If women are allowed in military combat positions, will they be subject to the draft and required to register to get student financial aid?
Not yet.
“Even though the Secretary of Defense has decided to allow women in combat jobs, the law has not been changed to include this. Consequently, only men are currently required to register by law with Selective Service during ages 18 thru 25. Women still do not register,” according to a Jan. 24 posting on the U.S. Selective Service System website.
Men who are between 18 and 26 must register for the Selective Service if they want to receive any federal financial aid. It’s part of the process of filling out the Free Application for Federal Student Aid . Students must submit the FAFSA every year they want aid, so even if it isn’t an issue for a young high school senior, it will likely be a requirement during the student’s freshmen year in college.
Before women would be required to register with Selective Service, Congress would have to change the law that now specifically mandates “male persons” to register.

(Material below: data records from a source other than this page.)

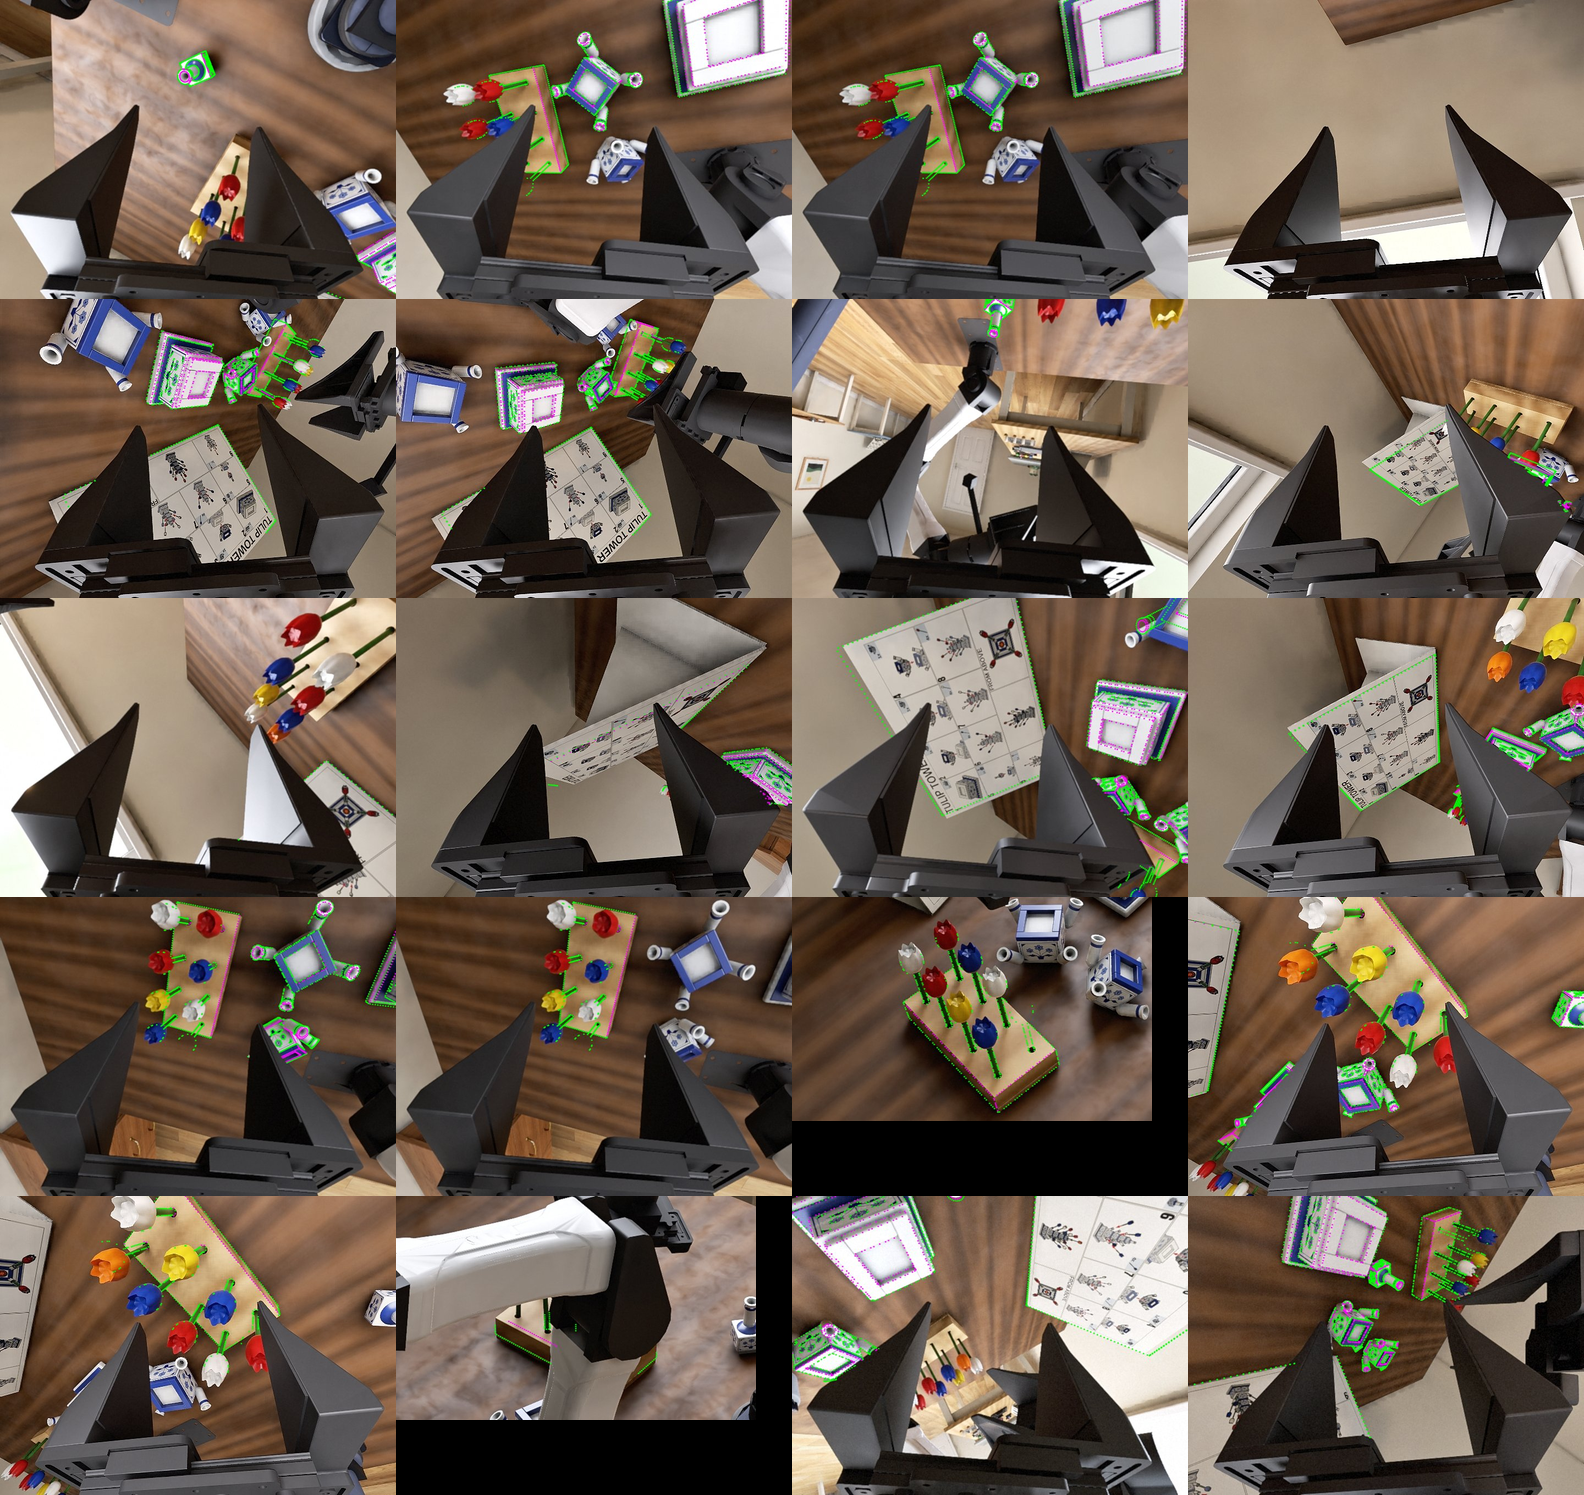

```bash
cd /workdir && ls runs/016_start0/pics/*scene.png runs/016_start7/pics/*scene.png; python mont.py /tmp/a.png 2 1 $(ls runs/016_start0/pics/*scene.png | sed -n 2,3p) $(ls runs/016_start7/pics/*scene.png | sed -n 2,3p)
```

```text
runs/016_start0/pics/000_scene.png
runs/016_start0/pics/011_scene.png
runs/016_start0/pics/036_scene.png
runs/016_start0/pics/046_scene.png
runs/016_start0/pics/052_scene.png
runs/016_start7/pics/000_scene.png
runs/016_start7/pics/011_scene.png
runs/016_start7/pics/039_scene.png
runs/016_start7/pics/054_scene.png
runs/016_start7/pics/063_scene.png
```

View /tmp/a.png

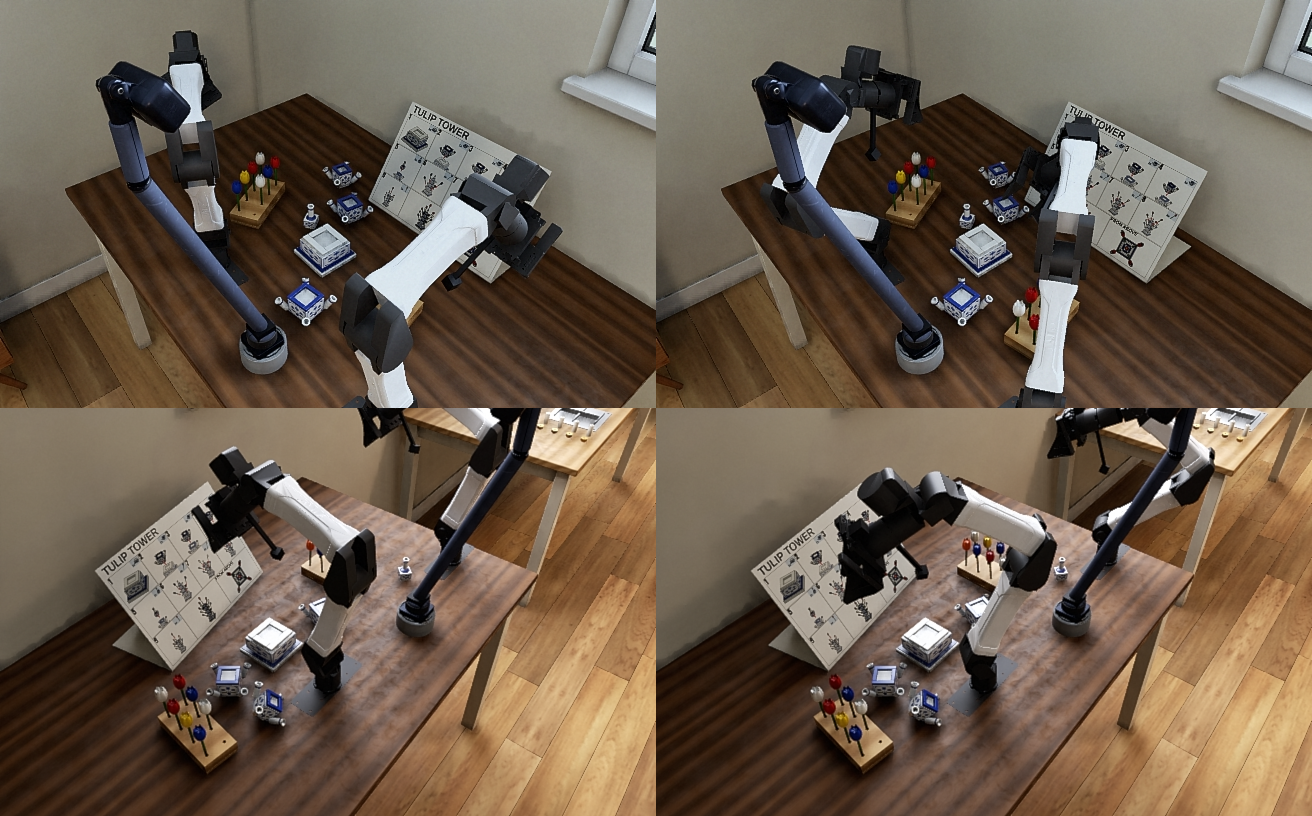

The compliance rate for Selective Service registration is about 92 percent, according to Larry Romo, director of the Selective Service System.
On Jan. 24 the Department of Defense announced it would rescind the rule that excluded women from combat posts. Women now make up 15 percent of the active military personnel. With the new move, the Department will submit a report by May outlining how that would affect the military Selective Service Act. On National Public Radio recently, Romo was asked if there he sensed any momentum for a change in the law to include women. With the Defense Department having until 2016 to implement these changes, he said: “I don’t see a sudden rush to do this.”
Yet, some military women’s groups are coming out in favor of changing the law, including the Service Women’s Action Network (SWAN), representing service women and veterans.
“SWAN advocates for the inclusion of women into selective service. Lifting the ban on women officially serving in combat is about giving qualified women the opportunity to serve and making our military stronger, and that would include having women register for selective service,” according to a statement by Anu Bhagwati, executive director of SWAN and a former U.S. Marine Corps Captain.
Cassaundra St. John, who leads F7, a group that supports female veterans and women in military families, said if women are asking for equality across the board, that would have to include registering for the Selective Service. “We can’t have our cake and eat it too. That’s not fair,” she said from her Austin, Texas, office Feb. 4. “Every American citizen should have some kind of obligation to their country. If we want that right, we should have the responsibility. That responsibility belongs to all of us.”
Justin Draeger, president of the National Association of Student Financial Aid Administrators, said the bigger policy question is whether collecting information about Selective Service registration should be a part of the FAFSA, as it has since the early 1980s.
“It’s another layer of complexity and burden that does not need to be there,” says Draeger. In the spirit of streamlining the application process, NASFAA has long advocated for Selective Service and other questions to be removed from the FAFSA so administrators can focus on the central issue of financial need, he said.
Men who fail to register with Selective Service before turning age 26, even if not prosecuted, are also ineligible for federal job training and federal jobs.
In 1981, the U.S. Supreme Court decision, Rostker v. Goldberg, held that registering only men did not violate the due process clause of the U.S. Constitution. Again, in 1994, the issue of women and the draft was reviewed — this time by the U.S. Department of Defense, which determined that because women were excluded by policy from front-line combat positions, excluding them from the draft process was justified. The Defense Department did acknowledge that the policy should be reviewed periodically as the role of women in the military would likely expand, the Selective Service notes.